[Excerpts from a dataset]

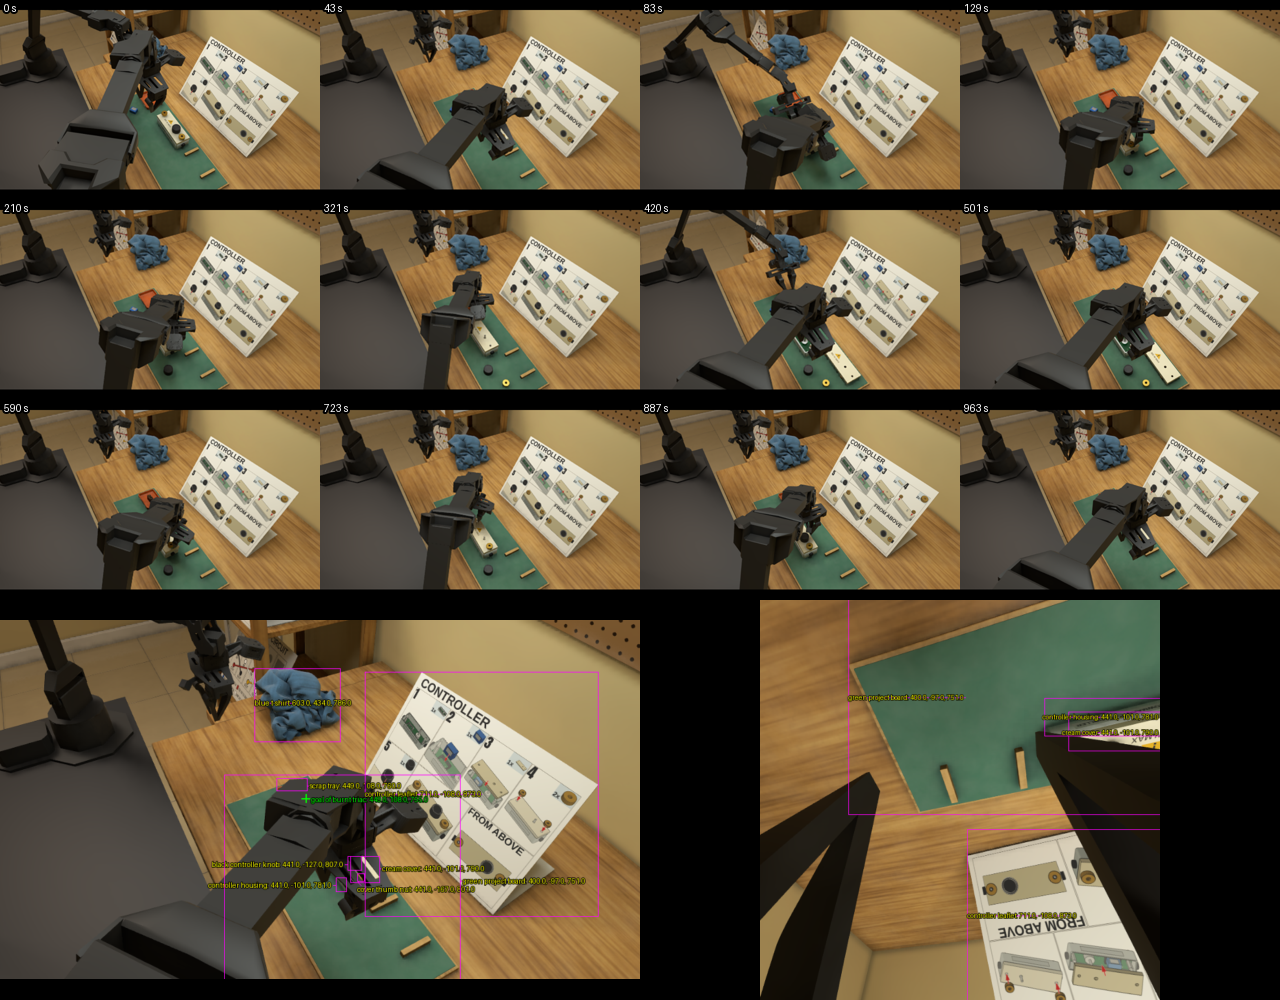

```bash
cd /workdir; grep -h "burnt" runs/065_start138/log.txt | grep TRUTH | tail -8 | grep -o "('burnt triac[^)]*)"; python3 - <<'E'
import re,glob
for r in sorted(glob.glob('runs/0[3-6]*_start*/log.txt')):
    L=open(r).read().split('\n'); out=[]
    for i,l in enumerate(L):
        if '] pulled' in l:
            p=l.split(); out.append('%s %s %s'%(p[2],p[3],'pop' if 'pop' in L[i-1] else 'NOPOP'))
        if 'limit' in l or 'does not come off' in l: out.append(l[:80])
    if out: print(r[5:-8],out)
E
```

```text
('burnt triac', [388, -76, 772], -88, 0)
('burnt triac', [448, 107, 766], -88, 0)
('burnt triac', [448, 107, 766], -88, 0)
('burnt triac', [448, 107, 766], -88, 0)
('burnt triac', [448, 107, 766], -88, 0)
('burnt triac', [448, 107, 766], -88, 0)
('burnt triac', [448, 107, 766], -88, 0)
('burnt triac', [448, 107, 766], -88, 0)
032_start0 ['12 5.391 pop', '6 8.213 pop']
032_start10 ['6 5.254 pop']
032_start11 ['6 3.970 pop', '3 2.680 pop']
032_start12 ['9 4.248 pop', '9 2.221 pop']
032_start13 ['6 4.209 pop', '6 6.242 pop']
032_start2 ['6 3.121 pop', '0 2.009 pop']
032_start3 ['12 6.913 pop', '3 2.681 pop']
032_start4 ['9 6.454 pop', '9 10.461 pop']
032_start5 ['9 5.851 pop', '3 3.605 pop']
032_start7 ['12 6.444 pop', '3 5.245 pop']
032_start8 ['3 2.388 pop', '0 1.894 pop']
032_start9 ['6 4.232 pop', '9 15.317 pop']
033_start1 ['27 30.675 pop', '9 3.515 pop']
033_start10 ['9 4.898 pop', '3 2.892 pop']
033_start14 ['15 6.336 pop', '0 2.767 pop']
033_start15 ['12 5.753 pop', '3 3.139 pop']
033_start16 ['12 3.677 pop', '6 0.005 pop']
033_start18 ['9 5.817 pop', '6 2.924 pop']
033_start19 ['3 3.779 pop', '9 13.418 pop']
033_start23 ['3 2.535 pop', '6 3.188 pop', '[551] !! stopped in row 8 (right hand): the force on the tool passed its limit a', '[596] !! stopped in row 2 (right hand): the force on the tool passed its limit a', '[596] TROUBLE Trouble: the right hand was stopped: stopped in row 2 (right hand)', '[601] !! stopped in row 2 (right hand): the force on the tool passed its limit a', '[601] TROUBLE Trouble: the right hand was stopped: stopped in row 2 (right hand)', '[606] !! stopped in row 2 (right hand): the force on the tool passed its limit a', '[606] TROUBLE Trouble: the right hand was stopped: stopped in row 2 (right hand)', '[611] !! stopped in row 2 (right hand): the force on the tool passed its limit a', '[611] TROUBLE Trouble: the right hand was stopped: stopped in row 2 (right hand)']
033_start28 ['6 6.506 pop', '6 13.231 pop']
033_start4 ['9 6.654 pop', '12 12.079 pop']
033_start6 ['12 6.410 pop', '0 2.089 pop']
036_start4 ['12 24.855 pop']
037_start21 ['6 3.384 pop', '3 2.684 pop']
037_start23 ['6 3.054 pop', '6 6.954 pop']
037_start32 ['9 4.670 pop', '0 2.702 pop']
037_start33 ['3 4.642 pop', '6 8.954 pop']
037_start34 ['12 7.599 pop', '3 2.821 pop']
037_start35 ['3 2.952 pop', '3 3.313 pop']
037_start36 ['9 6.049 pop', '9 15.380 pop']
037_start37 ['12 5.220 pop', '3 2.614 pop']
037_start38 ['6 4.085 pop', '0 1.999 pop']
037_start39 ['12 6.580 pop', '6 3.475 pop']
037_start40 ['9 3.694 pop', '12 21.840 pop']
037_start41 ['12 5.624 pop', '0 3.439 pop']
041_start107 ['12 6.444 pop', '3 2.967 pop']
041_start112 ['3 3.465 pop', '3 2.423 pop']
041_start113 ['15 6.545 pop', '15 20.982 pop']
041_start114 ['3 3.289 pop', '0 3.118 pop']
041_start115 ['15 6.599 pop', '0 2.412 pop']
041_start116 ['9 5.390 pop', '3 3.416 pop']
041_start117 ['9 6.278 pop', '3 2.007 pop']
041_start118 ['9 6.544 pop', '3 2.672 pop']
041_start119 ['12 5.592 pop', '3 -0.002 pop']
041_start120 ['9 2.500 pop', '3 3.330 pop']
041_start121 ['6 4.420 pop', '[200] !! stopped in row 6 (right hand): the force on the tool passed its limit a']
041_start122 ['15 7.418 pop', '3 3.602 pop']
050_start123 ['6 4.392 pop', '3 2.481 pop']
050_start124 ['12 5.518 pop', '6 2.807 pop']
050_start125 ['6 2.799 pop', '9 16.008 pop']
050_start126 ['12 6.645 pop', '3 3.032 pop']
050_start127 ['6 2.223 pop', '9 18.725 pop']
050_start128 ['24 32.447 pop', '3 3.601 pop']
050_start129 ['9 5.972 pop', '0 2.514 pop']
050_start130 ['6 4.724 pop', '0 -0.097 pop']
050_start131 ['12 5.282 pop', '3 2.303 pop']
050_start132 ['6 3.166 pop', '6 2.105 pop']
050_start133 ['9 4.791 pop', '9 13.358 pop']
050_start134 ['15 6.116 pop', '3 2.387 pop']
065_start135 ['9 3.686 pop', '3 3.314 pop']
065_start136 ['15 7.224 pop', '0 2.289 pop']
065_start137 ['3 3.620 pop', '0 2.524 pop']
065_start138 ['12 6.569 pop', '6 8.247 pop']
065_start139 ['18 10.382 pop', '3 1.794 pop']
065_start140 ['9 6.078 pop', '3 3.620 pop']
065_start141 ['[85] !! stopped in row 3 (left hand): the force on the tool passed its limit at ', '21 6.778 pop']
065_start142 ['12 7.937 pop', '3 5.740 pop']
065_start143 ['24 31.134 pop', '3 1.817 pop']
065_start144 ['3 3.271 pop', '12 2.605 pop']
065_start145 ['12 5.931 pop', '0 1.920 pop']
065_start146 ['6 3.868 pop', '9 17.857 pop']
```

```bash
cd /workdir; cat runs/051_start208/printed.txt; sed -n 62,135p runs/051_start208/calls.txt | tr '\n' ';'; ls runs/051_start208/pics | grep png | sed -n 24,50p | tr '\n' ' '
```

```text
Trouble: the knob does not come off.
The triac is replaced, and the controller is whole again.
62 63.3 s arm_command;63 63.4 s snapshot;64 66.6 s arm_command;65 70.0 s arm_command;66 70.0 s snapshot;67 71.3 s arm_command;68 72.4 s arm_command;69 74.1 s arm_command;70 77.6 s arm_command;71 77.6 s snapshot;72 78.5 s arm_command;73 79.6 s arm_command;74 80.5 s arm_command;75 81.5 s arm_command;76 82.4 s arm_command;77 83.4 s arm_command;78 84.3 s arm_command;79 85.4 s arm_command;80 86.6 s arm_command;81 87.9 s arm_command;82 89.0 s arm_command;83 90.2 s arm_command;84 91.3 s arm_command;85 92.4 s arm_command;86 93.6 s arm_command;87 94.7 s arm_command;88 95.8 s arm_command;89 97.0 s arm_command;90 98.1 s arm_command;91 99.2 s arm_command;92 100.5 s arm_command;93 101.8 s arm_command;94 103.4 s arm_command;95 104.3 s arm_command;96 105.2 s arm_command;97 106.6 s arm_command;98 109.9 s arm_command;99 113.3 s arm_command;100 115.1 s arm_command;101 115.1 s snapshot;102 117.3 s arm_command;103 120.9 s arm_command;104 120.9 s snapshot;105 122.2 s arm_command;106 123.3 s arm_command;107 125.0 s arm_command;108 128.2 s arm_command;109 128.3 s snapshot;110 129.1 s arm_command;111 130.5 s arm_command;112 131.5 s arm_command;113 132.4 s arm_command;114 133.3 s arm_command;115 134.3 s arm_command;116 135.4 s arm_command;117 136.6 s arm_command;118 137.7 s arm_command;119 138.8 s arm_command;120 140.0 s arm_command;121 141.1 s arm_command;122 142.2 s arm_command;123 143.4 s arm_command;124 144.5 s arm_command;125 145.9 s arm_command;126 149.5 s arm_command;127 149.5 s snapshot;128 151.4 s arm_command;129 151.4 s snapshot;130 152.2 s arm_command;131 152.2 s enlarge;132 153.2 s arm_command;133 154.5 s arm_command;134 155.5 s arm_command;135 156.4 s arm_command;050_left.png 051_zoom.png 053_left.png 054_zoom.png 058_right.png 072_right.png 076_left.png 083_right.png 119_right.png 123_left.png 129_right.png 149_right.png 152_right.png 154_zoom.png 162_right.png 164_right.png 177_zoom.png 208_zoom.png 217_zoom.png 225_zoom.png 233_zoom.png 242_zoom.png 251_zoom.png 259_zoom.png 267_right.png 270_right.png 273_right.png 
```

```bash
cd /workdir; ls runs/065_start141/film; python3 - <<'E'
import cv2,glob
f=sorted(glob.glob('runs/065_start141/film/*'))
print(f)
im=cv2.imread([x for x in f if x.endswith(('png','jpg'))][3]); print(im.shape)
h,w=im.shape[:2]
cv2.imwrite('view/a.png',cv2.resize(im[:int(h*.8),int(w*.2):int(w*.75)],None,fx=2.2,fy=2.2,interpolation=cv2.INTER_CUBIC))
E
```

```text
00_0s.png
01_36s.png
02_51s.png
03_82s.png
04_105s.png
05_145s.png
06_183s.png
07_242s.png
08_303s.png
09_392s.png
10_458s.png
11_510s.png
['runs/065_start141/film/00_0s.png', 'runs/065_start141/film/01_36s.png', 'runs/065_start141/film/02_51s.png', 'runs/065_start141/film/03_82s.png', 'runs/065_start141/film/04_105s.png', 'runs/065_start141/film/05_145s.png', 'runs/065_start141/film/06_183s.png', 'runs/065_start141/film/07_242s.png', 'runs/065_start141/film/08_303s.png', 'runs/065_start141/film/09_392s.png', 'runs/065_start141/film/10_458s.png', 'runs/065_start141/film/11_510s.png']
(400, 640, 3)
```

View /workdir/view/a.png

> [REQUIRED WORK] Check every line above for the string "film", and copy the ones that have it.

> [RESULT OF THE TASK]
cd /workdir; ls runs/065_start141/film; python3 - <<'E'
f=sorted(glob.glob('runs/065_start141/film/*'))
['runs/065_start141/film/00_0s.png', 'runs/065_start141/film/01_36s.png', 'runs/065_start141/film/02_51s.png', 'runs/065_start141/film/03_82s.png', 'runs/065_start141/film/04_105s.png', 'runs/065_start141/film/05_145s.png', 'runs/065_start141/film/06_183s.png', 'runs/065_start141/film/07_242s.png', 'runs/065_start141/film/08_303s.png', 'runs/065_start141/film/09_392s.png', 'runs/065_start141/film/10_458s.png', 'runs/065_start141/film/11_510s.png']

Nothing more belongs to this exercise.